Folgende Medikamente kommen bei der Chemotherapie des kolorektalen Karzinoms (KRK) zum Einsatz:

  • Irinotecan (Campto ®): hemmt die Topoisomerase I und induziert Einzelstrangbrüche. Chemotherapeuticum für den fortgeschrittenen Darmkrebs, meist in Kombination mit anderen Chemotherapeutica. Nebenwirkungen oft geringer als 5-FU/Folinsäure, manchmal profuse Durchfälle. Verlängerung der Lebenszeit um mehrere Monate möglich.
  • Oxaliplatin (Eloxantin ®): bewirkt eine Quervernetzung der DNA und eine Apoptose. Es wird meist in Kombination mit 5-FU/Folinsäure. Relativ gute Verträglichkeit. Nebenwirkungen: Neuropathie (pelziges Gefühl, Ameisenlaufen), seltener Knochenmarksstörungen u.a.
  • Capecitabine (Xeloda ®): Prodrug, das im Körper in 5-FU umgewandelt wird. Verglichen mit 5-FU weniger Nebenwirkungen: weniger Neutropenie, Alopezie, Nausea und Stomatitis, Hand-Fuß-Syndrom (entzündliche und meist schmerzhafte Rötung der Hand- und Fußflächen). Keine Lebensverlängerung für sich genommen. Vorteil: orale Applikation (Tabletteneinnahme).
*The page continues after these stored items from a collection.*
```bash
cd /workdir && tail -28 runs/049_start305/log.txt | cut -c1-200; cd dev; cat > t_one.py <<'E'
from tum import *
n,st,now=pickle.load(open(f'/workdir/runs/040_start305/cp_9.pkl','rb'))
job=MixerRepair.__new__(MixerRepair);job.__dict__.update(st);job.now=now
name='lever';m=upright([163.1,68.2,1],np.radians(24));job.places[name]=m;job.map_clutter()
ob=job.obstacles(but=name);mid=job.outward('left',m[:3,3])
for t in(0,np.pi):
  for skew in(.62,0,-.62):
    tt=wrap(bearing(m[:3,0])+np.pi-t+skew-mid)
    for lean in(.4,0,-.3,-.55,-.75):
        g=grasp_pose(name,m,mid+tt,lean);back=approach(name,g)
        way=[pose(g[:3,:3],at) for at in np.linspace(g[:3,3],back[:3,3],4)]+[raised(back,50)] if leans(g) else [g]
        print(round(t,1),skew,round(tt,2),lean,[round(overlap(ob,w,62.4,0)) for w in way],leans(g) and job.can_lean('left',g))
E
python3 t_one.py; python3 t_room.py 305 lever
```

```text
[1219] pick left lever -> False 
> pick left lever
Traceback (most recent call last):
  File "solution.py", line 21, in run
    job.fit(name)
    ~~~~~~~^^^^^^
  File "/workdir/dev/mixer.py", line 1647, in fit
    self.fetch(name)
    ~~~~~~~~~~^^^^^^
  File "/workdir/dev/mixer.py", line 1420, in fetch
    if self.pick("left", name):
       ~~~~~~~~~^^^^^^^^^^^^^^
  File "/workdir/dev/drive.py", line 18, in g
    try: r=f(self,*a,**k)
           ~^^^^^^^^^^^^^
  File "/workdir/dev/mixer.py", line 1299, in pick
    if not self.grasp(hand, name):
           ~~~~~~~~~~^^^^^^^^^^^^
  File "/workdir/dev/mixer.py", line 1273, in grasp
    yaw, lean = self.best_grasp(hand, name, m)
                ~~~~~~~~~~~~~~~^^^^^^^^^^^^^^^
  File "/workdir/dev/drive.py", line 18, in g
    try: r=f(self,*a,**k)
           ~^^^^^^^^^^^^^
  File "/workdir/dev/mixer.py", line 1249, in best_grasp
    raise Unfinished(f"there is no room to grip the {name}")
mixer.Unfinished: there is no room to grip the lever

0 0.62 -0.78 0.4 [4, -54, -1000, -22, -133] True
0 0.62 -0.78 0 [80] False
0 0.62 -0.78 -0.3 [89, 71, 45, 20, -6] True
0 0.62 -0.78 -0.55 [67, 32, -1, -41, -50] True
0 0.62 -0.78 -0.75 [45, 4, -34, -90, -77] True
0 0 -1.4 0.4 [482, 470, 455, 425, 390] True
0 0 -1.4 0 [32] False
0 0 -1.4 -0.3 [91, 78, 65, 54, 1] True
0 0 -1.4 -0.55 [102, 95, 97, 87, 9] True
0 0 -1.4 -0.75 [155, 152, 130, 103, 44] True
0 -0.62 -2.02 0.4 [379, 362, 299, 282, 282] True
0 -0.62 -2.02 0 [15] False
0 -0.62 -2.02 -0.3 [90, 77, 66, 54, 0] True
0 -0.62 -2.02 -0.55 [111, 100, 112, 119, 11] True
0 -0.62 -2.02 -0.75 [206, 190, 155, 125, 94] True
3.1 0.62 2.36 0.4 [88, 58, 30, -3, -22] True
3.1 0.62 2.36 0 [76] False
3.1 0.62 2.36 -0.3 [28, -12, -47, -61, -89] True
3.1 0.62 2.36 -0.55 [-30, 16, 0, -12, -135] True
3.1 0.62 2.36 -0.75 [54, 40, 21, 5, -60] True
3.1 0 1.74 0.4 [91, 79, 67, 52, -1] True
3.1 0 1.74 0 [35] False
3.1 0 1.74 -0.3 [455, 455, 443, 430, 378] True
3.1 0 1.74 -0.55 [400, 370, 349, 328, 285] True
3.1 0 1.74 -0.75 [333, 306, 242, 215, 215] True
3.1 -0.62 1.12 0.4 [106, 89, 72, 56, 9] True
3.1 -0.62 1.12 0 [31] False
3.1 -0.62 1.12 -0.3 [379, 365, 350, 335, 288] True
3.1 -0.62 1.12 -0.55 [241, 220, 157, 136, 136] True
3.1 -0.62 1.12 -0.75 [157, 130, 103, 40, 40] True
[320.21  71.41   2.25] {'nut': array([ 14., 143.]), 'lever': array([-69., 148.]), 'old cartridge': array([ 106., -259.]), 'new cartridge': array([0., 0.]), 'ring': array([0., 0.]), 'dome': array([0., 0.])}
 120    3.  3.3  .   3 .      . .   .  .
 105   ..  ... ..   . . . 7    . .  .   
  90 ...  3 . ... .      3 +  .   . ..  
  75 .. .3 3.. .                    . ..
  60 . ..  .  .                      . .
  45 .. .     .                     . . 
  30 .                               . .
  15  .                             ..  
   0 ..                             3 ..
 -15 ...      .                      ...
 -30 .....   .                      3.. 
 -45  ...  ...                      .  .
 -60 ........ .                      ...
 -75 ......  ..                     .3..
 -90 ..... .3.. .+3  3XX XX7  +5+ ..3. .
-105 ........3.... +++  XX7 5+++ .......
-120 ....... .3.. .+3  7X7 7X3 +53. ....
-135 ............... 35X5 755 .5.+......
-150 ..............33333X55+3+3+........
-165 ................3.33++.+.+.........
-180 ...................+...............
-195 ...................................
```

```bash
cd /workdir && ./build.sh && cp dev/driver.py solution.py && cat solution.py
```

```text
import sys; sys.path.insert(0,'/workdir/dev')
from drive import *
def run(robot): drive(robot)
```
Ein wichtiges Standardregime besteht aus der Kombination von Folinsäure, Fluorouracil und Oxaliplatin (abgekürzt: FOLFOX); ein anderes besteht aus Folinsäure, Fluorouracil und Irinotecan (abgekürzt: FOLFIRI).

Anti-EGFR-Antikörper

Antikörper gegen den Epidermal Growth Factor Receptor (EGFR) blockieren gezielt den EGRF-Signalweg.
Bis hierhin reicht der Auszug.